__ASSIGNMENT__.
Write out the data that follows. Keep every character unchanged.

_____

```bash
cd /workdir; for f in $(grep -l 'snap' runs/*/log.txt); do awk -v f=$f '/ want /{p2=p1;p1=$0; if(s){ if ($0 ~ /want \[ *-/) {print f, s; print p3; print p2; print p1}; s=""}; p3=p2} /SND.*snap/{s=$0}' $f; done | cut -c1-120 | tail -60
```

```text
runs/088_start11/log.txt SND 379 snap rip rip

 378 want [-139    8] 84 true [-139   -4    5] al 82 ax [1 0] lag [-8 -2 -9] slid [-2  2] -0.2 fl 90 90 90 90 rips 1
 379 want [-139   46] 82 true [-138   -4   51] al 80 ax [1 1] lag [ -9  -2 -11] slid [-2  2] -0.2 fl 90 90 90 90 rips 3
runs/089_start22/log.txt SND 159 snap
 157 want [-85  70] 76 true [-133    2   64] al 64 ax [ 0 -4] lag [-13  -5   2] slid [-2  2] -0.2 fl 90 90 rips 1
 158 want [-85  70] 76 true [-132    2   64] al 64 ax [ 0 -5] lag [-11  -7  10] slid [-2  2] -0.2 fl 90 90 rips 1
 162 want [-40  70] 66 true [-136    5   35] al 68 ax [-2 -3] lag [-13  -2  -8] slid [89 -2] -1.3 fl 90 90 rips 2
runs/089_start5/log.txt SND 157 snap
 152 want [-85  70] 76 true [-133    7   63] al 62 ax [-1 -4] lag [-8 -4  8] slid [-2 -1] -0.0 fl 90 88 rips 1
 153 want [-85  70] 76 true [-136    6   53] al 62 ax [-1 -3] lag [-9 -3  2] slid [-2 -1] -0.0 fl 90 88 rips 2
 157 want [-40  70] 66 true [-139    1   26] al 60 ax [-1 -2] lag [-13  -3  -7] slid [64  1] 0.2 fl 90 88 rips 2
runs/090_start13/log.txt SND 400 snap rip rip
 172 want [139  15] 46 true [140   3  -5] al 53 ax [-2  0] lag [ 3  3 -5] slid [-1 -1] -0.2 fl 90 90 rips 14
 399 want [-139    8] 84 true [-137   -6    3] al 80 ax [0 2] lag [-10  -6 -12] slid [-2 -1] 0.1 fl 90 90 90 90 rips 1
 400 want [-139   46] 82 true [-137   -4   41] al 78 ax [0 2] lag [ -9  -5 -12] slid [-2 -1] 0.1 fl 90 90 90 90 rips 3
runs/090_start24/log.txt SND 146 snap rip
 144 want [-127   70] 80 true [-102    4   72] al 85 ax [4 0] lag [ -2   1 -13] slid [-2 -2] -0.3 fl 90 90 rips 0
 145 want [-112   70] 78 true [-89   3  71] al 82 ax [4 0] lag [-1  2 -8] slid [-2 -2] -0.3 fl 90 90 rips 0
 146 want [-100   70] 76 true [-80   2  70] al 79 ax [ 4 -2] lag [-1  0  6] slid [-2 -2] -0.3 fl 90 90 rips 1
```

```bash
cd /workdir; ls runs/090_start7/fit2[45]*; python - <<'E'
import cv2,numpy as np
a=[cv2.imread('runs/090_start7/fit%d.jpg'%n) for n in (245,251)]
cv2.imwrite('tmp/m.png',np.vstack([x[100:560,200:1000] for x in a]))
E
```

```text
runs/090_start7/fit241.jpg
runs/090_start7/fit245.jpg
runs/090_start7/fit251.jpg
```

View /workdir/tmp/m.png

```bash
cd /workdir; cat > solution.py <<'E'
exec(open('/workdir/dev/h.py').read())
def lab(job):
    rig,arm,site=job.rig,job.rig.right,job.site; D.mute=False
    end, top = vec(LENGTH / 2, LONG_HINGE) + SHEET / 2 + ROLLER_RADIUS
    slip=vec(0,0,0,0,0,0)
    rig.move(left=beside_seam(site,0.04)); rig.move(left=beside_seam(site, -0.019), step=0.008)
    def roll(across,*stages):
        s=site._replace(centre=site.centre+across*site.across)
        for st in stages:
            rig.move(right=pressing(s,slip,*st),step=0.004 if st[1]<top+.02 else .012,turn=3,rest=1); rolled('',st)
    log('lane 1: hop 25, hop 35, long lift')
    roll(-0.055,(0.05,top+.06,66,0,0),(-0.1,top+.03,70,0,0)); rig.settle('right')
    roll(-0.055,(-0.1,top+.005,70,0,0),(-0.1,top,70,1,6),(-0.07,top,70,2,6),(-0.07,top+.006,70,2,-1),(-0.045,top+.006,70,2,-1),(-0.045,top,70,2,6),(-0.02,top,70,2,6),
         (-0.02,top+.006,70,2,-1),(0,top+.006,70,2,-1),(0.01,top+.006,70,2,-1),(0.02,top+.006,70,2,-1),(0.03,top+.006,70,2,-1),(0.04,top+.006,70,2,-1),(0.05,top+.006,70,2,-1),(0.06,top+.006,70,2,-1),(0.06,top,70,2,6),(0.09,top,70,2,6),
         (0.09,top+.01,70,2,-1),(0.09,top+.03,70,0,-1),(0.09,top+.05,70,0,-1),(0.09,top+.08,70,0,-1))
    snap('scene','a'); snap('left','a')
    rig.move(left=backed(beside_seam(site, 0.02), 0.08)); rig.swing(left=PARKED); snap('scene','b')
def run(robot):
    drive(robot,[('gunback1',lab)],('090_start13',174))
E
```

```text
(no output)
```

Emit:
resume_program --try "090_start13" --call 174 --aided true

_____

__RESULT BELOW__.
```bash
cd /workdir; for f in $(grep -l 'snap' runs/*/log.txt); do awk -v f=$f '/ want /{p2=p1;p1=$0; if(s){ if ($0 ~ /want \[ *-/) {print f, s; print p3; print p2; print p1}; s=""}; p3=p2} /SND.*snap/{s=$0}' $f; done | cut -c1-120 | tail -60
```

```text
runs/088_start11/log.txt SND 379 snap rip rip

 378 want [-139    8] 84 true [-139   -4    5] al 82 ax [1 0] lag [-8 -2 -9] slid [-2  2] -0.2 fl 90 90 90 90 rips 1
 379 want [-139   46] 82 true [-138   -4   51] al 80 ax [1 1] lag [ -9  -2 -11] slid [-2  2] -0.2 fl 90 90 90 90 rips 3
runs/089_start22/log.txt SND 159 snap
 157 want [-85  70] 76 true [-133    2   64] al 64 ax [ 0 -4] lag [-13  -5   2] slid [-2  2] -0.2 fl 90 90 rips 1
 158 want [-85  70] 76 true [-132    2   64] al 64 ax [ 0 -5] lag [-11  -7  10] slid [-2  2] -0.2 fl 90 90 rips 1
 162 want [-40  70] 66 true [-136    5   35] al 68 ax [-2 -3] lag [-13  -2  -8] slid [89 -2] -1.3 fl 90 90 rips 2
runs/089_start5/log.txt SND 157 snap
 152 want [-85  70] 76 true [-133    7   63] al 62 ax [-1 -4] lag [-8 -4  8] slid [-2 -1] -0.0 fl 90 88 rips 1
 153 want [-85  70] 76 true [-136    6   53] al 62 ax [-1 -3] lag [-9 -3  2] slid [-2 -1] -0.0 fl 90 88 rips 2
 157 want [-40  70] 66 true [-139    1   26] al 60 ax [-1 -2] lag [-13  -3  -7] slid [64  1] 0.2 fl 90 88 rips 2
runs/090_start13/log.txt SND 400 snap rip rip
 172 want [139  15] 46 true [140   3  -5] al 53 ax [-2  0] lag [ 3  3 -5] slid [-1 -1] -0.2 fl 90 90 rips 14
 399 want [-139    8] 84 true [-137   -6    3] al 80 ax [0 2] lag [-10  -6 -12] slid [-2 -1] 0.1 fl 90 90 90 90 rips 1
 400 want [-139   46] 82 true [-137   -4   41] al 78 ax [0 2] lag [ -9  -5 -12] slid [-2 -1] 0.1 fl 90 90 90 90 rips 3
runs/090_start24/log.txt SND 146 snap rip
 144 want [-127   70] 80 true [-102    4   72] al 85 ax [4 0] lag [ -2   1 -13] slid [-2 -2] -0.3 fl 90 90 rips 0
 145 want [-112   70] 78 true [-89   3  71] al 82 ax [4 0] lag [-1  2 -8] slid [-2 -2] -0.3 fl 90 90 rips 0
 146 want [-100   70] 76 true [-80   2  70] al 79 ax [ 4 -2] lag [-1  0  6] slid [-2 -2] -0.3 fl 90 90 rips 1
```

```bash
cd /workdir; ls runs/090_start7/fit2[45]*; python - <<'E'
import cv2,numpy as np
a=[cv2.imread('runs/090_start7/fit%d.jpg'%n) for n in (245,251)]
cv2.imwrite('tmp/m.png',np.vstack([x[100:560,200:1000] for x in a]))
E
```

```text
runs/090_start7/fit241.jpg
runs/090_start7/fit245.jpg
runs/090_start7/fit251.jpg
```

View /workdir/tmp/m.png

```bash
cd /workdir; cat > solution.py <<'E'
exec(open('/workdir/dev/h.py').read())
def lab(job):
    rig,arm,site=job.rig,job.rig.right,job.site; D.mute=False
    end, top = vec(LENGTH / 2, LONG_HINGE) + SHEET / 2 + ROLLER_RADIUS
    slip=vec(0,0,0,0,0,0)
    rig.move(left=beside_seam(site,0.04)); rig.move(left=beside_seam(site, -0.019), step=0.008)
    def roll(across,*stages):
        s=site._replace(centre=site.centre+across*site.across)
        for st in stages:
            rig.move(right=pressing(s,slip,*st),step=0.004 if st[1]<top+.02 else .012,turn=3,rest=1); rolled('',st)
    log('lane 1: hop 25, hop 35, long lift')
    roll(-0.055,(0.05,top+.06,66,0,0),(-0.1,top+.03,70,0,0)); rig.settle('right')
    roll(-0.055,(-0.1,top+.005,70,0,0),(-0.1,top,70,1,6),(-0.07,top,70,2,6),(-0.07,top+.006,70,2,-1),(-0.045,top+.006,70,2,-1),(-0.045,top,70,2,6),(-0.02,top,70,2,6),
         (-0.02,top+.006,70,2,-1),(0,top+.006,70,2,-1),(0.01,top+.006,70,2,-1),(0.02,top+.006,70,2,-1),(0.03,top+.006,70,2,-1),(0.04,top+.006,70,2,-1),(0.05,top+.006,70,2,-1),(0.06,top+.006,70,2,-1),(0.06,top,70,2,6),(0.09,top,70,2,6),
         (0.09,top+.01,70,2,-1),(0.09,top+.03,70,0,-1),(0.09,top+.05,70,0,-1),(0.09,top+.08,70,0,-1))
    snap('scene','a'); snap('left','a')
    rig.move(left=backed(beside_seam(site, 0.02), 0.08)); rig.swing(left=PARKED); snap('scene','b')
def run(robot):
    drive(robot,[('gunback1',lab)],('090_start13',174))
E
```

```text
(no output)
```

Emit:
resume_program --try "090_start13" --call 174 --aided true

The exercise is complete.